Two games in and of course we’re still wondering. Two games won against ver-ry ordinary sides. (And no I’m not buying that ‘there are no easy games’ bollocks: Lewis-Skelly doesn’t get to march into centre-left midfield and put his headphones back on, if there are no easy games). Whoever-it-was and then Latvia are going to work, sure, and be disciplined in the modern way – have shape, have intensity – but provided you stay honest and pick your final passes you’re going to beat them. Which brings us directly to Rashford.
A confession: I do want Tuchel to bring his flamethrower to this group, which may be kinda institutionally complacent. But I also want him to cuddle and cajole. Rashford, having played the overwhelming bulk of the available minutes, despite having created almost nothing, is the most obvious recipient of Tuchel-faith – Tuchel-lurv, even. The gaffer is giving him every chance… and then some.
This conflicts your honourable scribe. A) I’m generally soft-leftie and have spent much of my life encouraging kids. B) Gramps played for MU. C) Ar Marcus *is conscious* and was plainly one the most thrilling forwards in Europe, about three years ago. His manager was obviously watching. (Klang! The thought strikes that like countryman Klopp, he may even be soft-leftie: but I doubt it and let’s move on).

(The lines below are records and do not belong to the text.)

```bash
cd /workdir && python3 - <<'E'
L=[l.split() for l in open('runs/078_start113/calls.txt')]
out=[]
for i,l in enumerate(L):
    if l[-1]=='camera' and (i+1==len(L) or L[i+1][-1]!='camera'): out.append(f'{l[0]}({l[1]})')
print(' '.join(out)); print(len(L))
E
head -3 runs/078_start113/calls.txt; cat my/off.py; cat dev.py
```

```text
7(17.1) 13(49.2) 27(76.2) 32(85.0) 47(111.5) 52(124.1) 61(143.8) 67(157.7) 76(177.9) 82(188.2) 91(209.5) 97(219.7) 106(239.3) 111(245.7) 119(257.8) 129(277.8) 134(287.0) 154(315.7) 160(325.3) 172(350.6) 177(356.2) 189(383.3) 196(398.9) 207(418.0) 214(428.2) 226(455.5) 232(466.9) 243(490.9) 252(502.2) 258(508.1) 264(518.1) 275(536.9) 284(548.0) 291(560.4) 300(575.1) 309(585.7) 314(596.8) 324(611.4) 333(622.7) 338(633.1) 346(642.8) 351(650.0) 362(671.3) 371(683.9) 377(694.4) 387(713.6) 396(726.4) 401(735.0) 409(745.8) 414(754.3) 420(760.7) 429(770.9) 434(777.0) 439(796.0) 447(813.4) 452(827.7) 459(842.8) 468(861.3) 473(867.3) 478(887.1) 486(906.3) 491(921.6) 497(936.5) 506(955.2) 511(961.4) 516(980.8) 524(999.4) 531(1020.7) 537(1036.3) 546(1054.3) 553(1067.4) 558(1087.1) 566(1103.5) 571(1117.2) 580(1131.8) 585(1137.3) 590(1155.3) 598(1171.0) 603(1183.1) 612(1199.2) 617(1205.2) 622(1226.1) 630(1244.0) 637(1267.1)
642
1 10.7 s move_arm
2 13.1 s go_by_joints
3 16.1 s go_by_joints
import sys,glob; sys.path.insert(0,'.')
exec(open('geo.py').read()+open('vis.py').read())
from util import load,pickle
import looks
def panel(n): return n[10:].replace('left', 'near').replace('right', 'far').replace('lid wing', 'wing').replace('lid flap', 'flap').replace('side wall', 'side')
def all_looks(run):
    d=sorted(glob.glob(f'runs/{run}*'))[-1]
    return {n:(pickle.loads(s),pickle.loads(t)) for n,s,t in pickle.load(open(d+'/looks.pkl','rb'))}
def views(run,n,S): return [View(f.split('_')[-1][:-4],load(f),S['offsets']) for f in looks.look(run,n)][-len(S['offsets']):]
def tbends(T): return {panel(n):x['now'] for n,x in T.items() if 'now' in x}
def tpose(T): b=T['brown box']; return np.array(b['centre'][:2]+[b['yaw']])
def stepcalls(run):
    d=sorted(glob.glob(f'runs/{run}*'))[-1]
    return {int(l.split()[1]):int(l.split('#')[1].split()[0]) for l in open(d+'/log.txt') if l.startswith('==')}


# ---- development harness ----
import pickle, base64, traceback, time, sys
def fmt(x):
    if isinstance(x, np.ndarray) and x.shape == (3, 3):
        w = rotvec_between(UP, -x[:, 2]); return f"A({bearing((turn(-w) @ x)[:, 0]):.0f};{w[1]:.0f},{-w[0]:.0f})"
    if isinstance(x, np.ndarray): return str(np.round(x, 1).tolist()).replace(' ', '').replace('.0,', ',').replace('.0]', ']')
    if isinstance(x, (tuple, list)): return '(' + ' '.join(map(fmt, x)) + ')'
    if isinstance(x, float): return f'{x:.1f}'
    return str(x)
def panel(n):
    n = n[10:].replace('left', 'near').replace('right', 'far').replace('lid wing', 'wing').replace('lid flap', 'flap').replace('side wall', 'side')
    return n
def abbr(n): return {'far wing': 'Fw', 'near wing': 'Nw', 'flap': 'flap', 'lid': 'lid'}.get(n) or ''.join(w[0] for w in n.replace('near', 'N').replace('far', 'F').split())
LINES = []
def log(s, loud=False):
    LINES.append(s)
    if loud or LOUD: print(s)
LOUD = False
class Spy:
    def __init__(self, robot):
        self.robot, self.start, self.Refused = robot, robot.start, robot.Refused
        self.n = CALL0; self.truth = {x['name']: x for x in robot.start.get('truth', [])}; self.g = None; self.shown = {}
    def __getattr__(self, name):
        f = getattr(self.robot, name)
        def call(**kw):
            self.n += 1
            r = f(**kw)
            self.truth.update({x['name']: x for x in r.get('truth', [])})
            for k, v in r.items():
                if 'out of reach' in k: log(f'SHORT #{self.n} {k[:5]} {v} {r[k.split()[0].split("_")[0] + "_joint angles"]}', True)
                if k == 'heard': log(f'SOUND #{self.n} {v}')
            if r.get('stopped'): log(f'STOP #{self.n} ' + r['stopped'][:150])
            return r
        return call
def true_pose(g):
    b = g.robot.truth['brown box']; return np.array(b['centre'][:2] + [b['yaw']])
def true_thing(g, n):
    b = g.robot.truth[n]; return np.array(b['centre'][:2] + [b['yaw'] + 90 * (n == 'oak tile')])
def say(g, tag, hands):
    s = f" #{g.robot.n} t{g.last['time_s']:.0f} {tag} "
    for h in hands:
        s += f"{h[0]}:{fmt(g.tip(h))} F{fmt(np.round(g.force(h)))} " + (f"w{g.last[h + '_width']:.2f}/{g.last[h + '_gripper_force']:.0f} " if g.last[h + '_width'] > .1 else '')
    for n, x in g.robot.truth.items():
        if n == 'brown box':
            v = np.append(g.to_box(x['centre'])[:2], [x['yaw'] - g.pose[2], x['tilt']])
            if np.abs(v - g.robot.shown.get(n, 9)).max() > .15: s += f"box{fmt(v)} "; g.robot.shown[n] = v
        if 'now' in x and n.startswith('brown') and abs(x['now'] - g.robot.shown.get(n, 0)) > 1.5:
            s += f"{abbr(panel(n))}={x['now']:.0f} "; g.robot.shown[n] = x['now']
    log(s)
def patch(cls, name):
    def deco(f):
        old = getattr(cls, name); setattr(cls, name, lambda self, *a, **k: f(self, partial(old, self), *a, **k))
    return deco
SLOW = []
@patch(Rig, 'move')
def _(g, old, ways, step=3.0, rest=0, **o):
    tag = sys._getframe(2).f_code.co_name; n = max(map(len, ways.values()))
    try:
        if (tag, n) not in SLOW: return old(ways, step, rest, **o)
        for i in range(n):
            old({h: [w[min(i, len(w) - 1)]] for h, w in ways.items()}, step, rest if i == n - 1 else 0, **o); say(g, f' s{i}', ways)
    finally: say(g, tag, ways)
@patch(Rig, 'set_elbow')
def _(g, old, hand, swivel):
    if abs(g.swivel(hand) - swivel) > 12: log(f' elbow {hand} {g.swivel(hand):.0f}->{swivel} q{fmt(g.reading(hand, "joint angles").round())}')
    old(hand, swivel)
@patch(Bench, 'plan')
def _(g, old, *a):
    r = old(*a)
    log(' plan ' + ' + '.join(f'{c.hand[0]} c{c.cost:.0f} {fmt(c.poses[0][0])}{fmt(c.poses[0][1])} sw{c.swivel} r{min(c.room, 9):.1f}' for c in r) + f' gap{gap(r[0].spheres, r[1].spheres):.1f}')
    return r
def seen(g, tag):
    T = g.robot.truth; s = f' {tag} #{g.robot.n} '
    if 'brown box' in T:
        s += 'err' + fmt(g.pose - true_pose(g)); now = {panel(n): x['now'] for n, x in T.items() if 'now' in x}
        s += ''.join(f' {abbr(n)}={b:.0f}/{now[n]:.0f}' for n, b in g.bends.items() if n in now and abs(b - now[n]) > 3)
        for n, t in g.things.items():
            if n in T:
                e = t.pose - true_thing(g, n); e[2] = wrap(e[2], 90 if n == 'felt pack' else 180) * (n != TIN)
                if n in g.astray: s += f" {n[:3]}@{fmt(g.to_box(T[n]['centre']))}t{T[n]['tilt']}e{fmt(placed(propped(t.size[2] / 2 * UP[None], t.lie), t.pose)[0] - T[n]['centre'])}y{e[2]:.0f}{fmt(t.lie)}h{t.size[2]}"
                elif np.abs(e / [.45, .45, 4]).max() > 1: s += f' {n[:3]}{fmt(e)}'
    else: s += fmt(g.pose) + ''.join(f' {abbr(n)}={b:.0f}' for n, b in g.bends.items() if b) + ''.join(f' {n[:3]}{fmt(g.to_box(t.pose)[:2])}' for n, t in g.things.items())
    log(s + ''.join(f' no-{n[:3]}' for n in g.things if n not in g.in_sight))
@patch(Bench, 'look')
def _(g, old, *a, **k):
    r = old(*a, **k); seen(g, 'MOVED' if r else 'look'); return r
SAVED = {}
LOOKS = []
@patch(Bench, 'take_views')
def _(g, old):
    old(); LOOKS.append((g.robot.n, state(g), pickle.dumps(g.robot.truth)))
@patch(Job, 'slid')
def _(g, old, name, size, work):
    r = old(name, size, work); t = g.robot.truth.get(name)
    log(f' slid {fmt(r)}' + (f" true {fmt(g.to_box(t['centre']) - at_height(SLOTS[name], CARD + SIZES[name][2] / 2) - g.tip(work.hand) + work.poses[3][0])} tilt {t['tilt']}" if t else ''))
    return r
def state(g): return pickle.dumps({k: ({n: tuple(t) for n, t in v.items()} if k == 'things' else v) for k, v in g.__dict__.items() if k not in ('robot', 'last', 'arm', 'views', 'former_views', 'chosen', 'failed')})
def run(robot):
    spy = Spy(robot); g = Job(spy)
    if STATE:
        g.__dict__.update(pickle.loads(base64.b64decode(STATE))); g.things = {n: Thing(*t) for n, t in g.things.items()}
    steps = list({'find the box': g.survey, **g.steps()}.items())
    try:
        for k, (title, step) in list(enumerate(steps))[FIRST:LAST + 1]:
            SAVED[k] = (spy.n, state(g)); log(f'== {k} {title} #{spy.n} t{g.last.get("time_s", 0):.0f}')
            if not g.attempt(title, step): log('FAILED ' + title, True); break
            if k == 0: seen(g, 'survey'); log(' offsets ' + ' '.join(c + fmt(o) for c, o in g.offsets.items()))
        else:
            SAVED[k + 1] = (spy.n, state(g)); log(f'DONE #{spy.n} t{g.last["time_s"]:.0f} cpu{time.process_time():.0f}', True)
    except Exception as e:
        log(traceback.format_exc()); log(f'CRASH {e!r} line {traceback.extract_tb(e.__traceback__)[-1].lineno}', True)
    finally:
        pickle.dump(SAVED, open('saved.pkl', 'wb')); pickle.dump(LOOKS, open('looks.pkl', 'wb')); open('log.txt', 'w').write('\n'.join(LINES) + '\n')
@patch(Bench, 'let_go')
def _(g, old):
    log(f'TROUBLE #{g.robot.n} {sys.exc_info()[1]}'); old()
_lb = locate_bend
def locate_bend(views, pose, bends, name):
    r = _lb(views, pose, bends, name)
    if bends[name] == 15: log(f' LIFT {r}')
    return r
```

Rashford nosedived and embarrassed himself at Old Trafford, over recent times. His ‘resurrection’ at Villa has been heavily overplayed. Tuchel, however, is not to be distracted from his generosity (or Rashness – geddit?) around this. I’m fine with that for now – coaching is, after all, the art of Reading the Human – so we must hope that the manager’s belief is founded on something. It may be: I hope it works out.
The player should be at his peak. I’m thinking he gets either one more go at producing before either the relationship turns towards a one-way bawl-fest, or he is quietly dropped. Rashford has had lots of possession against ordinary defenders but repeatedly beaten himself, found the opposition or fluffed his final pass.
Last night, on the other flank, Bowen had about ten percent of the opportunities Rashford had. He was effectively excluded from the game by that cruel tactical discipline around keeping shape and offering width. I felt a little sorry for him but the anarchist in me thinks maybe show a bitta spirit, son. Release the shackles; ignore that baying from behind the laptops. Race in, towards the ball. Get in the fakkin’ gaaame, san. Nick it off Rice’s toes and storm off darn the pitch. ‘Create sammink’. More fun and probably more fruitful than all that passive feet on the touchline stuff. Do that three or four times in the ninety minutes. Change the vibe and maybe the game. The alternative is you getting hoiked on the hour for ‘not being involved’.
The new England manager will have learned from games one and two. He will want his team to look less like the Old Regime – and certainly these performances felt Southgateian in terms of all that ‘patient possession’ and relatively little threat or urgency. So dull, largely. He will no doubt be clearer that Palmer and Saka will be a meaningful upgrade on Bowen and Rashford and that Rogers is a contender, despite fluffing some of his better moments against Latvia.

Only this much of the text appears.